As area under the curve values for these three markers were significant, we analyzed their respective efficiency and the accuracy of a composite marker. DYRK1A performed the best of the group, but the addition of BDNF and Hcy improves the efficiency of the association. For chronic diseases that may require long-term medications, accurate diagnosis is important, especially when serious adverse effects are expected from the treatment. In these cases, biomarkers are increasingly important, because they can confirm a difficult diagnosis or even make it possible in the first place. It is largely accepted that AD begins with an early, symptom-free phase. In such symptom-free patients there may be more or less probability of actually developing symptoms. In these cases, biomarkers help to identify high-risk individuals reliably and in a timely manner so that they can either be treated before onset of the disease or as soon as possible thereafter. These results, obtained with two cohorts, which have been extensively characterised, are highly significant: however, these cohorts are of limited size and it will be necessary to further confirm these results on larger cohorts.

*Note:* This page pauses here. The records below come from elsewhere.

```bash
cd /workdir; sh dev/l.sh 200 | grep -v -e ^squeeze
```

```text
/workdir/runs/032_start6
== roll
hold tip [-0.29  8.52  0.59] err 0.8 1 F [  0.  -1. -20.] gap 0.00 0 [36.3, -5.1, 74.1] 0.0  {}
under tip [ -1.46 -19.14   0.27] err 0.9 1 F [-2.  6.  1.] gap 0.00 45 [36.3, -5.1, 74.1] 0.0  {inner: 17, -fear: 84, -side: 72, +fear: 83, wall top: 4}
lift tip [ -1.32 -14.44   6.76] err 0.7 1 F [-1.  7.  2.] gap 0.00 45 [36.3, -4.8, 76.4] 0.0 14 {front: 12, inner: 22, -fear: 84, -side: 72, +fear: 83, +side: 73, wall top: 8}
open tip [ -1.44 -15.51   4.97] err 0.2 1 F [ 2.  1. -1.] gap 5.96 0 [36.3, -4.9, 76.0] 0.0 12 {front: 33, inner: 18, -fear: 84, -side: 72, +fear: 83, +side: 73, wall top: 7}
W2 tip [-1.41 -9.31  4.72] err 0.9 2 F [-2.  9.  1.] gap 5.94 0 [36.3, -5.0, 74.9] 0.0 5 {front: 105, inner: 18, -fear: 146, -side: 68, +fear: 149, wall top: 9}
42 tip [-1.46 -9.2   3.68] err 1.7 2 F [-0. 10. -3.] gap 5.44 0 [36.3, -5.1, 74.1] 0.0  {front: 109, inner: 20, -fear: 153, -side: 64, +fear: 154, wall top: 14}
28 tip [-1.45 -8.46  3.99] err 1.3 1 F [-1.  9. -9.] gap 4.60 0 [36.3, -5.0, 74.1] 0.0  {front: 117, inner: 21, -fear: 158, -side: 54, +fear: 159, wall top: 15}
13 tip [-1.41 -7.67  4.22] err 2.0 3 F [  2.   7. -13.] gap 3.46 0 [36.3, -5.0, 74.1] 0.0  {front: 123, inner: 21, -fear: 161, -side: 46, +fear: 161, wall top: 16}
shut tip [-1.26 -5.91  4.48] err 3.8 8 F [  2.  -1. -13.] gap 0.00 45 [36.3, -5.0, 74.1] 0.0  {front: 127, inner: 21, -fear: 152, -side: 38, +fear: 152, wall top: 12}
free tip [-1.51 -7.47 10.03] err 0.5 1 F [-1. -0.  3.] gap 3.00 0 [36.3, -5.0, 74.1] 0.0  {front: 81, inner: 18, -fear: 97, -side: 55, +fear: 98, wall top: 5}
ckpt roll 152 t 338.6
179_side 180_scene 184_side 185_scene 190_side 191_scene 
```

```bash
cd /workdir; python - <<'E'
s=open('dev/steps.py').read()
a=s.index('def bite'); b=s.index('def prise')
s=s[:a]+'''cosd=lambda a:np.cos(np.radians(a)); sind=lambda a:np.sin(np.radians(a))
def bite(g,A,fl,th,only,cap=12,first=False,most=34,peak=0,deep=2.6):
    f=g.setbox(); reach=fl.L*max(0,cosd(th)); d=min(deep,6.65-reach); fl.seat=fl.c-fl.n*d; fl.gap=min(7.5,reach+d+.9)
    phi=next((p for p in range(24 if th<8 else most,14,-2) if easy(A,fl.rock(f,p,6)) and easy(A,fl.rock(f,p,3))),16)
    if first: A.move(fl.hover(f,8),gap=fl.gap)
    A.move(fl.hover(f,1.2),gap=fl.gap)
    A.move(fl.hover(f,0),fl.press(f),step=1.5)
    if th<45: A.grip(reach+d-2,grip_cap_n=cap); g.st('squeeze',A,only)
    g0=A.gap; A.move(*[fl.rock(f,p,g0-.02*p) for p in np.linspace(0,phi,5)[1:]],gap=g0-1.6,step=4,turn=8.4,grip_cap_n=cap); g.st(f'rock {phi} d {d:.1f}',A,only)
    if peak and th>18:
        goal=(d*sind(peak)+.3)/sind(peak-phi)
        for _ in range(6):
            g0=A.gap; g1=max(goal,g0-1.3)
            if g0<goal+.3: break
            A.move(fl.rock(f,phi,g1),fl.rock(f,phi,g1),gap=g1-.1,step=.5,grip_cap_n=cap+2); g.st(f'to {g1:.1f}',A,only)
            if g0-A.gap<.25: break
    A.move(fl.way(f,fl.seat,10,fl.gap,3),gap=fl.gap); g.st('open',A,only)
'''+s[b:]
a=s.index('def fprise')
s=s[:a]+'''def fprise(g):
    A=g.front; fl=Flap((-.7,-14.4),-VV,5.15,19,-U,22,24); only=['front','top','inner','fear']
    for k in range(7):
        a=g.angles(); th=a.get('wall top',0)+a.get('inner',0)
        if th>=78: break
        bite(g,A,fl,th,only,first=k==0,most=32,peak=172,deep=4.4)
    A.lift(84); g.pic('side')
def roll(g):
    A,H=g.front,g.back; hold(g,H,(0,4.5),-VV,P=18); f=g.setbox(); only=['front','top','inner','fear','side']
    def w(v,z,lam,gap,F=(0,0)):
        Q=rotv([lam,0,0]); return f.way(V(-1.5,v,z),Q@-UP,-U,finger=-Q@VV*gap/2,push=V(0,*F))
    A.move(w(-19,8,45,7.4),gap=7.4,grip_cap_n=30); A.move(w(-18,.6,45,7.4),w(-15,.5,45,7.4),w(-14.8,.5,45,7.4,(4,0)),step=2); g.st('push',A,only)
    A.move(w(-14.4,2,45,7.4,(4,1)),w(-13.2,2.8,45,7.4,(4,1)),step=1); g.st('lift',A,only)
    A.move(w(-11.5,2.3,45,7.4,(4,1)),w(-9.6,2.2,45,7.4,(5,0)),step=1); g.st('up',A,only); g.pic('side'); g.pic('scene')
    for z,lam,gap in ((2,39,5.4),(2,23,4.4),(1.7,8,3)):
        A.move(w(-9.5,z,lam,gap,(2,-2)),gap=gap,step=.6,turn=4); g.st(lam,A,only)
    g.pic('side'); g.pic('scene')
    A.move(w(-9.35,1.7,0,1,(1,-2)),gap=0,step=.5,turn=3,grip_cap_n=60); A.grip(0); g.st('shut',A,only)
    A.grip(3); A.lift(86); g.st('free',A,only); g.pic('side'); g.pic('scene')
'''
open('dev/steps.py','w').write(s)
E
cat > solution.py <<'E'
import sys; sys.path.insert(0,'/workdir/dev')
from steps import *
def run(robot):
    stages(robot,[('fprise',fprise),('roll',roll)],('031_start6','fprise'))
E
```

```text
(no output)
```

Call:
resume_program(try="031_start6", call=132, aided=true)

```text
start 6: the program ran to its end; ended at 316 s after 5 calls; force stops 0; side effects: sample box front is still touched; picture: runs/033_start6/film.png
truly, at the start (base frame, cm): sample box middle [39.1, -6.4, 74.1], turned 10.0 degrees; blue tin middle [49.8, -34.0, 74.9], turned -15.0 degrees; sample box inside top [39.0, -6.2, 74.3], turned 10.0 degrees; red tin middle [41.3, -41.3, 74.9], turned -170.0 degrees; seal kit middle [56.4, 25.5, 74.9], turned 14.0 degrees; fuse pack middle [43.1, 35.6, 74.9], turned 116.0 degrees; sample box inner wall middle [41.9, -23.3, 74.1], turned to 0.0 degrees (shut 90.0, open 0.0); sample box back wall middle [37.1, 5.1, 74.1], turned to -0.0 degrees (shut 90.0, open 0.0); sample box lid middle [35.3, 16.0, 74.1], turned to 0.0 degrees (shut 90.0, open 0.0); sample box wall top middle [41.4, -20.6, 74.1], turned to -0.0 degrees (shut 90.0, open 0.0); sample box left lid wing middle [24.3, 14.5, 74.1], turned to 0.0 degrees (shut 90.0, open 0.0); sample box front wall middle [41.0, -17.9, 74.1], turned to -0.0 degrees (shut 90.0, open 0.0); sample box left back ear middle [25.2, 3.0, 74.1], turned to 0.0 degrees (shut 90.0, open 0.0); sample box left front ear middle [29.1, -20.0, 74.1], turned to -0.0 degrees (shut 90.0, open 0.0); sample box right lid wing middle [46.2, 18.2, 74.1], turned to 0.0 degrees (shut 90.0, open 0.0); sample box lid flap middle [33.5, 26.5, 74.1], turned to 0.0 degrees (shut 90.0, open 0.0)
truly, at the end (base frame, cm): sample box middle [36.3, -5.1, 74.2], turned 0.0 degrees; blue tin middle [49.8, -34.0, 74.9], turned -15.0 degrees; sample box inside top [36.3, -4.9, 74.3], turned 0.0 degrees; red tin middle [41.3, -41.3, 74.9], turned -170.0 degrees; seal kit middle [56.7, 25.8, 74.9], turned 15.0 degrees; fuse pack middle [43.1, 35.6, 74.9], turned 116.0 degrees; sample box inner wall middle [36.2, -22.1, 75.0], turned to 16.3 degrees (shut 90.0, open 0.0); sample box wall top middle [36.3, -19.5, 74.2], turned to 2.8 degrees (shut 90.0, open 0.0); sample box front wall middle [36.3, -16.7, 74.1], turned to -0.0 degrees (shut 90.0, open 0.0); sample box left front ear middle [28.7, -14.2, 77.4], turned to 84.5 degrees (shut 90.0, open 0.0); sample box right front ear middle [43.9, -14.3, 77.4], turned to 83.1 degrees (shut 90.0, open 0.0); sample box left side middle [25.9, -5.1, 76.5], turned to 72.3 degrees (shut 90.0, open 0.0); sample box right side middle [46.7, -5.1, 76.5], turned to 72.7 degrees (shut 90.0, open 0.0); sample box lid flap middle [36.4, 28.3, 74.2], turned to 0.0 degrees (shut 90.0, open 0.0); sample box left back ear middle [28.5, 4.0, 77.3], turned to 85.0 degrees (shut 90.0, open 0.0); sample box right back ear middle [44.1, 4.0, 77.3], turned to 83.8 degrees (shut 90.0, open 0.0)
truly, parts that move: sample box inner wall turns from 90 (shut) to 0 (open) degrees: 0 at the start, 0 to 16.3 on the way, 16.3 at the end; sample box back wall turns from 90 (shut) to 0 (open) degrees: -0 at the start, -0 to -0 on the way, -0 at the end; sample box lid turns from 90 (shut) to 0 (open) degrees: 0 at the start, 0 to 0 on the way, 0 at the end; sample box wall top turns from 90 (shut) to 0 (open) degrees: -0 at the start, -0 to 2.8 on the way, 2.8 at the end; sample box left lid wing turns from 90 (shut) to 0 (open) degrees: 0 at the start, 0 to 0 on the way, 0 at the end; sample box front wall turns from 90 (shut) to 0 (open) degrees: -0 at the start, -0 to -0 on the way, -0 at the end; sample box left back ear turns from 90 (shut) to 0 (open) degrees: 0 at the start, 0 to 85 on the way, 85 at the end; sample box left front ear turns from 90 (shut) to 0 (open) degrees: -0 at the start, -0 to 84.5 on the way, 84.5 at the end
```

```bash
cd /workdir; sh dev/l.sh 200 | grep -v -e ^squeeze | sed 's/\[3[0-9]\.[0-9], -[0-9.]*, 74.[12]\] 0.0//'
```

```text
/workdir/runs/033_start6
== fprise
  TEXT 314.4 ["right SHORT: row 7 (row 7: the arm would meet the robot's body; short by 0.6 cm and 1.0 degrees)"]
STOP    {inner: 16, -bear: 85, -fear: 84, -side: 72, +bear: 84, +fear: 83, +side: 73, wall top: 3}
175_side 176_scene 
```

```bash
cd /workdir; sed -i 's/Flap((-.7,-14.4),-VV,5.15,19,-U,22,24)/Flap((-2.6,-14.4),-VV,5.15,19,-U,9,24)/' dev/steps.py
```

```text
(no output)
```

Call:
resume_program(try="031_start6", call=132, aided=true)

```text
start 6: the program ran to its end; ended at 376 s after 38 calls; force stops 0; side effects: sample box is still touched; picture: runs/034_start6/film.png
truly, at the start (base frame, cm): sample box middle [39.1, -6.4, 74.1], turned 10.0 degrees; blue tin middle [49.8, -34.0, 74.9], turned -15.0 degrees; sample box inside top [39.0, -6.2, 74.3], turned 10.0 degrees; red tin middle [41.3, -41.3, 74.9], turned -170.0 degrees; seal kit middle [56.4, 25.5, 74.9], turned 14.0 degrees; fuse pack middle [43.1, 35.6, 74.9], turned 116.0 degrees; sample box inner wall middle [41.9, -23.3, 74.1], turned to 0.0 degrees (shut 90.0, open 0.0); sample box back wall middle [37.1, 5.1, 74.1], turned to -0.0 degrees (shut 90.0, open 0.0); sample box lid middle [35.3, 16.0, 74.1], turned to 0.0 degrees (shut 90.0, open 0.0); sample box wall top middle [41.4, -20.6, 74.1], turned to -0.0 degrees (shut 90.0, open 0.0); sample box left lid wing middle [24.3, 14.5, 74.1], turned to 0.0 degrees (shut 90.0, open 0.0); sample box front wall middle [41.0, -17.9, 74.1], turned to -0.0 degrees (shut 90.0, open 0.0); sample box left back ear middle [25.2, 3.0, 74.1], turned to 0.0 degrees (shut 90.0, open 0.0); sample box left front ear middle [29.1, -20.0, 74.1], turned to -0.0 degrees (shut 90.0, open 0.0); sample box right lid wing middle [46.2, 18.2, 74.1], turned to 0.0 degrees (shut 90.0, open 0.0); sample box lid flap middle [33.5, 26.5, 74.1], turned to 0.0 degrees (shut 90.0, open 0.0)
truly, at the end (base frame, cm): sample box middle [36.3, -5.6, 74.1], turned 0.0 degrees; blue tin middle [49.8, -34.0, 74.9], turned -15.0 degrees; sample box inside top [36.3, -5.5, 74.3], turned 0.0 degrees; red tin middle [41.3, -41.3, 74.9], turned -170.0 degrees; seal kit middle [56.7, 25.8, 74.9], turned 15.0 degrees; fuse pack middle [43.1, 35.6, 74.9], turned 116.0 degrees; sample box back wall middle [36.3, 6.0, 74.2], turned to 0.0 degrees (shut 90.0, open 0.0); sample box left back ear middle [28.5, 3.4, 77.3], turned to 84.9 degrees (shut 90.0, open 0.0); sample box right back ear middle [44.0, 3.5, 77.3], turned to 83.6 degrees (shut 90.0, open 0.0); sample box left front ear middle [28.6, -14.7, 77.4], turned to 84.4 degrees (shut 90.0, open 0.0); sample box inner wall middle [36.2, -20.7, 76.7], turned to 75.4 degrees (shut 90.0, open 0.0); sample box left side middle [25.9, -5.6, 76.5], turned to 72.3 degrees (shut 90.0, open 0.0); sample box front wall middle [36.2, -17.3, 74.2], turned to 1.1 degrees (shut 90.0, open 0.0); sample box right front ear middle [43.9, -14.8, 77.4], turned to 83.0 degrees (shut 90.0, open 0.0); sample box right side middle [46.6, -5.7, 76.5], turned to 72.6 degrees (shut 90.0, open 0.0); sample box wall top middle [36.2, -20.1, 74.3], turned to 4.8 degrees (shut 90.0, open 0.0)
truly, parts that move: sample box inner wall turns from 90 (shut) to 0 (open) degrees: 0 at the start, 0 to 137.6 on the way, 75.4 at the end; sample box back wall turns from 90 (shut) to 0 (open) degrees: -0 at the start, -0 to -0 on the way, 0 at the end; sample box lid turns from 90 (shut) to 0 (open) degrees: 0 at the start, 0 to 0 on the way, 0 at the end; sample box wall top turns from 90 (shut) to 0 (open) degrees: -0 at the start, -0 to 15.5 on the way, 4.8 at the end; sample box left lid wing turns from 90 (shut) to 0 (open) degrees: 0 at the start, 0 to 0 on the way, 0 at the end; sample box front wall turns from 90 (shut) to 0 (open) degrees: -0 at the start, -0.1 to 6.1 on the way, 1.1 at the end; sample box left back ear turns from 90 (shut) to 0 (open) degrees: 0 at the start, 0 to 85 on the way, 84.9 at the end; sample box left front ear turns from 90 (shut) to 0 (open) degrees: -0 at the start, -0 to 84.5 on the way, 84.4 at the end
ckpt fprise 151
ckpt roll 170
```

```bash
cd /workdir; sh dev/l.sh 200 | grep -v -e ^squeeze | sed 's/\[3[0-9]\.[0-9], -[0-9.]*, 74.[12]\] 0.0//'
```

Mechanisms involved in the differences observed for these markers are still under investigation. For DYRK1A, a link with Hcy level has been previously described as involving a calpain-related pathway either in mouse liver,49 in brains from AD patients34 or through transcription-linked mechanisms.50, 51 However, polymorphism-based mechanisms can also modify DYRK1A levels through changes in the efficiency of transcriptional factors like p53 or REST.52 We previously reported a positive correlation between DYRK1A and BDNF levels in lymphoblastoid cell lines derived from diploid individuals13 suggesting a genetic component to explain variability of these markers. These results associate a decreased level of DYRK1A with AD and challenge the use of DYRK1A inhibitors in peripheral tissues as treatment.

In conclusion, the blood levels of these markers offer diagnosis assessment utility. To assess the value of their addition to the current panel of AD biomarkers would need the use of larger cohorts. The identification of oligosymptomatic or even preclinical AD is crucial to the initiation of preventative strategies. Longitudinal studies will be necessary to decide whether the use of these biomarkers may also allow the prediction of future cognitive decline in cognitively normal individuals.